My body was as confused and demented as my mind and heart. Sometimes, I’d come home from a night shift, cry myself to sleep, and wake up in the afternoon sweating with anxiety thinking I overslept and missed my schedule.
I became more introspective and turned to the Bible, to daily masses, and hourly meditation.
Every day, the nimbus cloud shrouded my head and swallowed me until I end up in a pathetic sweating heap on my bed, drenched in tears. I fought voices that echoed like little demons, who wouldn’t leave no matter how much I cast them out in Jesus’ name.
I dare not say anything wrong against my neighbors, for didn’t Jesus say, “When your enemy slaps you on the right cheek, turn and offer the other cheek?” So I kept everything to myself. But every day, my innards ate my gut at the thought of work. Nobody knew about my great struggle. Not even the Charismatic community that I treated as sisters and brothers.
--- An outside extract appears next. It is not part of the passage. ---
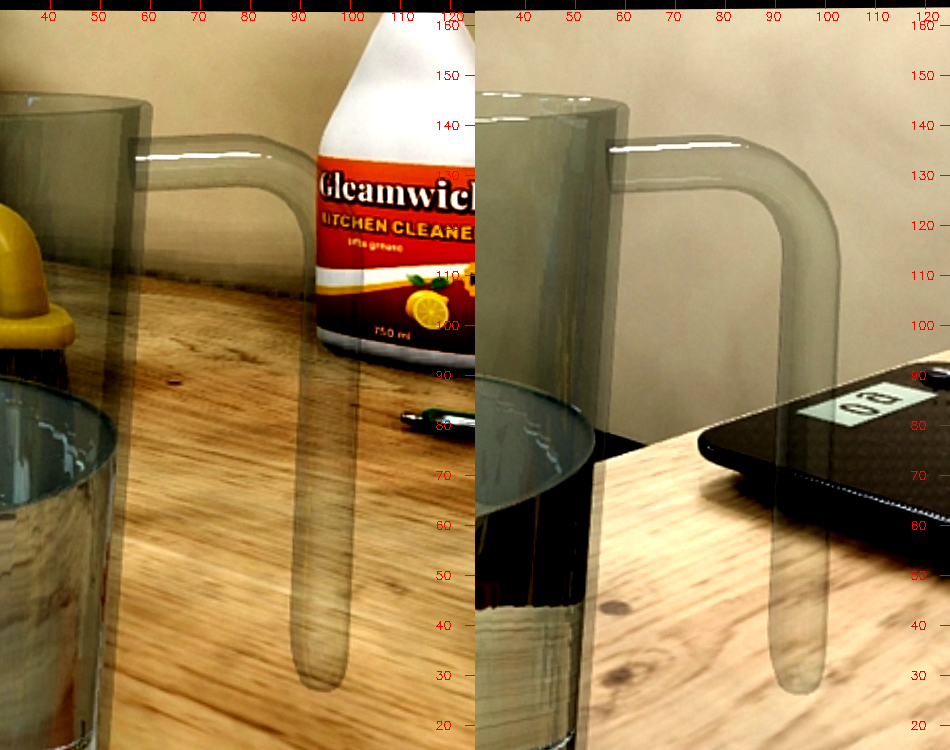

Not even Mama and Papa and my youngest sister at home. I thought God would want me to suffer and share in His cross. And suffered I did.
One day, after receiving the morning endorsement, I went to my area of assignment (the sick baby area). Two were under UV light therapy to treat their jaundice (yellowing of the skin), and three others were under observation for potential infection. I took the vital signs of the other, more toxic-looking infants. When I got to the supposedly least sick baby, who was awaiting discharge orders, I gasped at his ashen color. The baby wasn’t breathing. When I pushed my two fingers with the stethoscope on his chest, milk dripped at the side of his mouth. I cried for help while I resuscitated the baby.
Soon the resident came in and battered me with questions that sounded like accusations.
Did I feed the baby and not burp him right? Did I put him on the bed flat shortly after feeding? What did I do wrong?
She put in a breathing tube and demanded an iv line. My hands trembled as I fumbled with the needle while she eyed me with disdain.
When the baby continued to deteriorate the next days and eventually died, I could not help but think I caused his death.
Only the words of the mother assured me that this was not the case. The day the baby was put on all sorts of tubes, the mother came and talked to me. I explained what happened. She said, “Don’t feel bad. I knew this would happen, and I’m glad he didn’t have to suffer for a long time. When I was pregnant with this child, my doctor said something was wrong with him.”
How could a grieving mother comfort someone besides herself? Only God knows.
But the incident would still haunt me day and night.
I developed a chronic cough. The radiologist read it as pneumonitis. The pulmonologist, on the other hand, said it could be stress-induced asthma and gave me an inhaler.
For me, it was my ticket to the monastery.
On my next visit and spiritual direction, I said, “Father, after five months, I know the hospital is not for me. It’s making me sick, and I’m not good enough to be a nurse. It’s not my calling.”
He agreed to take me on one condition: That I stay with the out-sister and the lay volunteers. “I don’t want you to disrupt the community inside should you decide to leave. You can go home on weekends and be with your family, then come back on Mondays.”
I had wanted to see what was inside the cloister behind those drawn curtains, but it seemed, God didn’t find me worthy enough to be part of the community yet.
Beggars can’t be choosers. At least, I can now resign from the hellish job and be in my haven of peace.
I was free to tread the footsteps of my spiritual mother—the great Teresa of Avila.
Or so I thought...
The three months that followed tested my humility and obedience.
Fr. Alan ordered that I abandon the mystical path of Teresa and stop reading her three books.
“Read this instead. Her path to sanctity is simple and safe.” On the table, he laid a small book and pushed it towards me.
The Story of a Soul.
The young nun on the cover stared at me, with a hint of a smile on her cheeks. Another Teresa?
Could she be the one on the prophecy? Who was she?
I soon found out when I entered the Carmelite Monastery.